To be fair, I probably wouldn’t have been happy. I hated being Chinese as a little girl. The less I stood out, the better. I was thankful I didn’t have an accent. Proud my name was something everyone could pronounce. Glad I ate PB&J for lunch so no one made fun of the way my food smelled. Even though I still got the question “What are you?” or “Where are you really from?,” as soon as I explained myself in perfect English, people backed down. When I found myself in white-majority spaces, which was most of my childhood, I’d be quick to defend myself with, “Yes, I’m half-Chinese…but no, I don’t speak the language.” As if to say, Don’t worry, I’m more like you than you think. On the rare occasion I met another Asian person, I’d be quick to say, “Yes, I’m half-Chinese…but no, I don’t speak what language.” As if to say, Don’t get too excited, I’m less like you than you think. 

Thinking back to how deeply I rejected my Chinese heritage makes me ill. Even as I write this, the creases of my eyes have formed tiny pools of water, my breath has quickened, I’m twisting and turning in my wicker chair wondering how I can escape the grief that is two seconds away from swallowing me whole. The way I fluffed up the fact I can’t speak Chinese and the way I downplayed my Asianness is a sick reminder of white supremacy at work, the person I was taught to privilege and all that my family has lost in doing so. 
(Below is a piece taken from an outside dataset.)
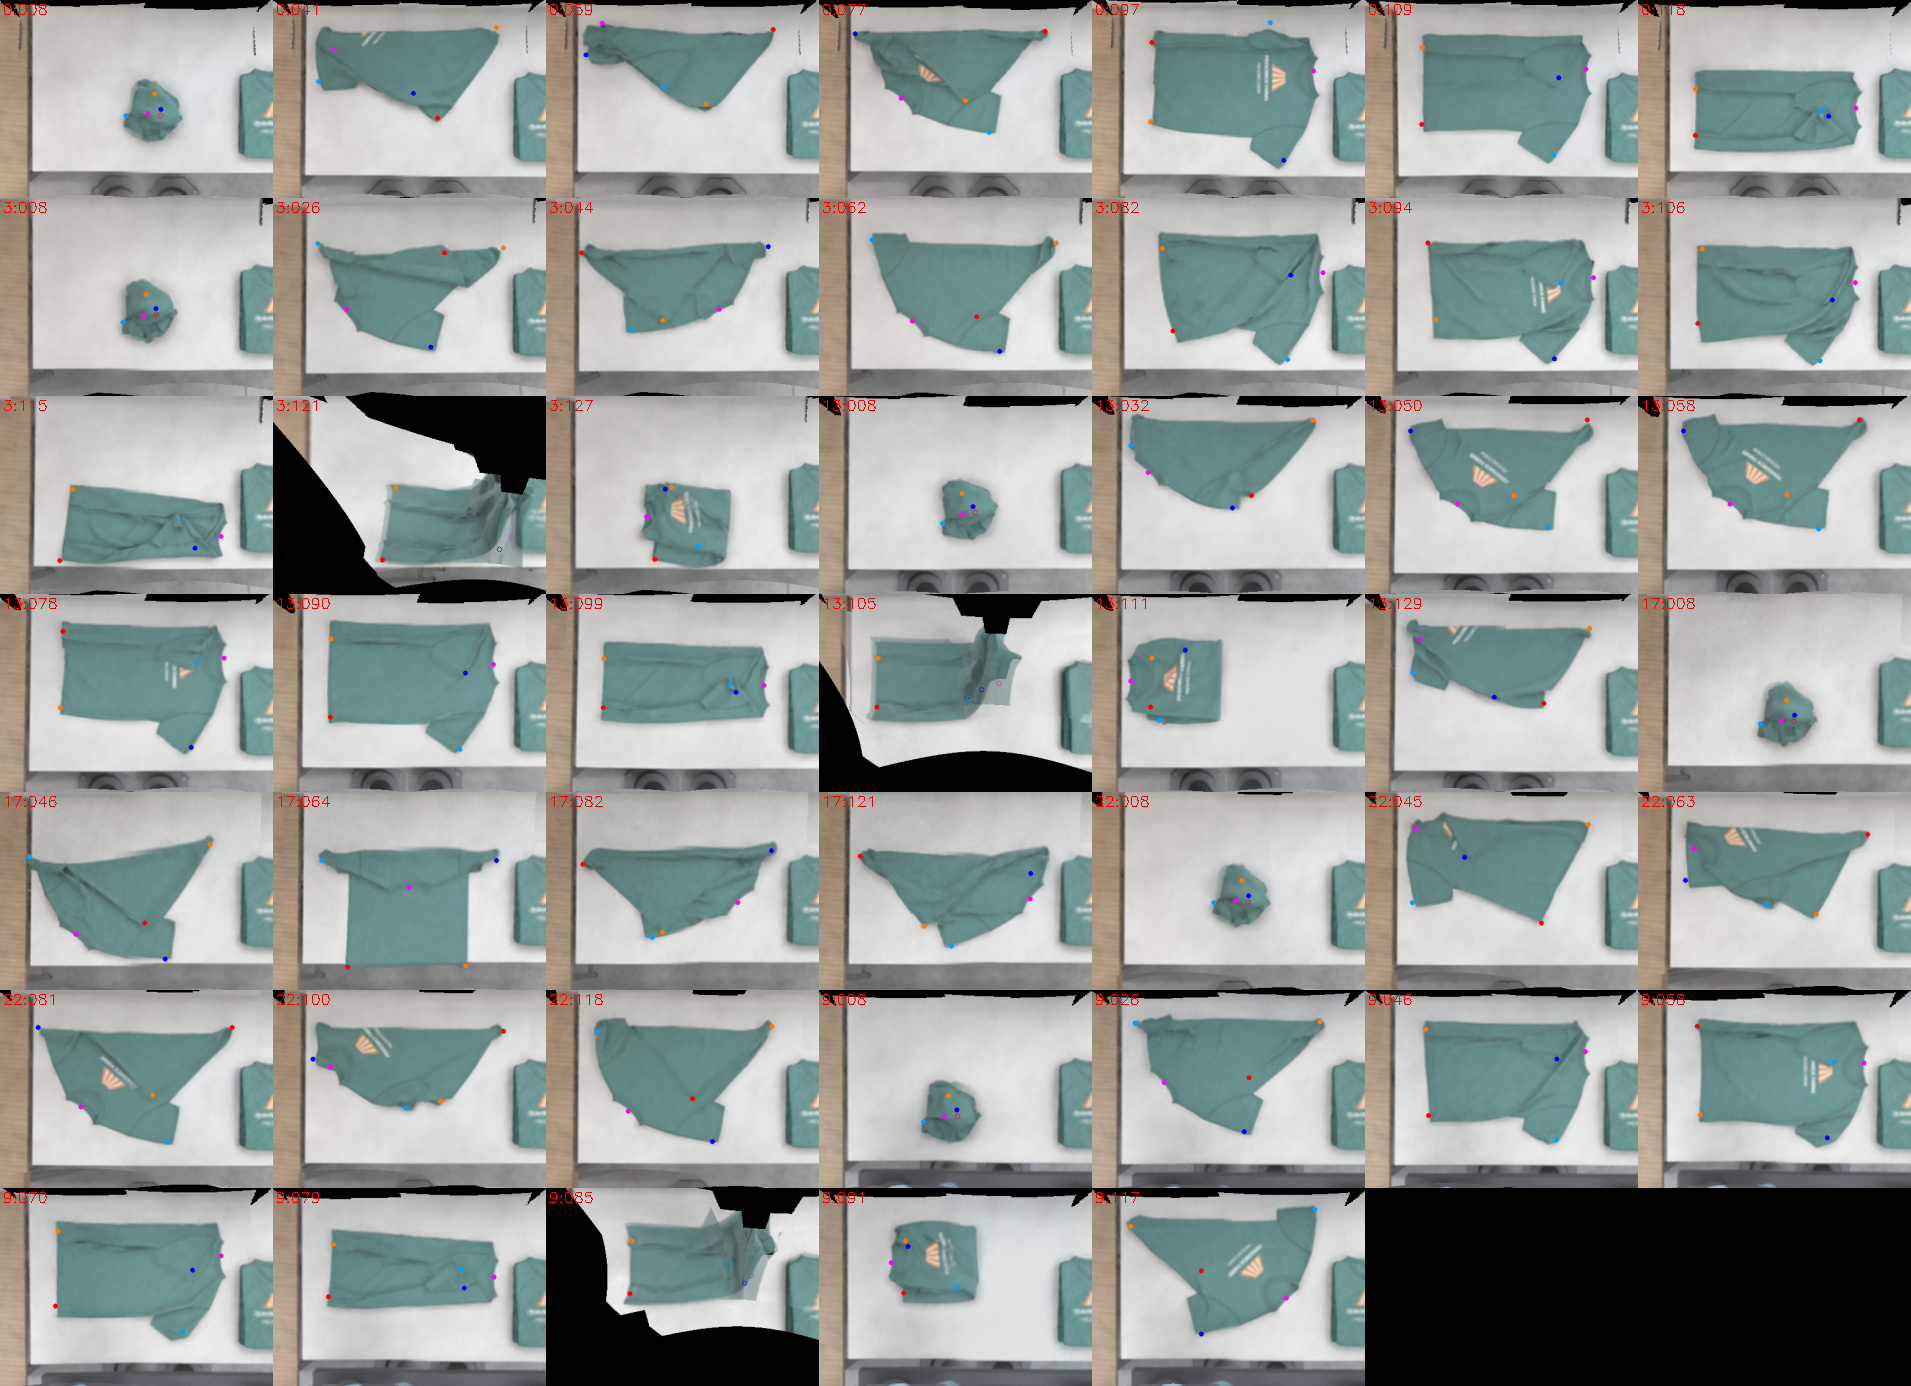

“You’re fantasizing what it would be like to live where there are more Asians,” my husband, Andrew, who is a first-generation Chinese American, told me a few months ago in the middle of a heated argument about where to live. We were in Asheville, NC at the time. He loved it there, could picture us there, having a family, settling down. Each time I tried to join him in this dream, pictured it for myself, I would cry, stomp around, secretly plot how I would make a run for it if he made me live there. We could count the number of Asians we saw in our month living there on one hand. We ordered a DIY boba kit from Boba Guys to make boba at home because there were hardly any spots in town. I couldn’t for the life of me find an Asian acupuncturist even though acupuncture is a form of Traditional Chinese Medicine. I went to one lady who I thought might be half-Asian but it turned out she was just tan in her pictures. 

“Why does it even matter to you?” Andrew once asked. It’s true. Being surrounded by Asians hasn’t always been important to me. But that was back when I thought I was white. What most people don’t understand about racial trauma is it not only instills fear in being yourself but it robs you of all the good things too: community, food, traditions, celebrations, joy. In healing my racial trauma, I’m opening the door to a whole new feeling: pride. 

I am proud to be Asian. And, to me, that matters a lot.

Elizabeth Su, MA (she/her) is a writer, perfectionism expert, and the founder of Monday Vibes (www.elizabethsu.com), a personal growth newsletter and network for women named “12 Newsletters Actually Worth Opening” by Zoella, on a mission to change the narratives that women have been told about success and happiness.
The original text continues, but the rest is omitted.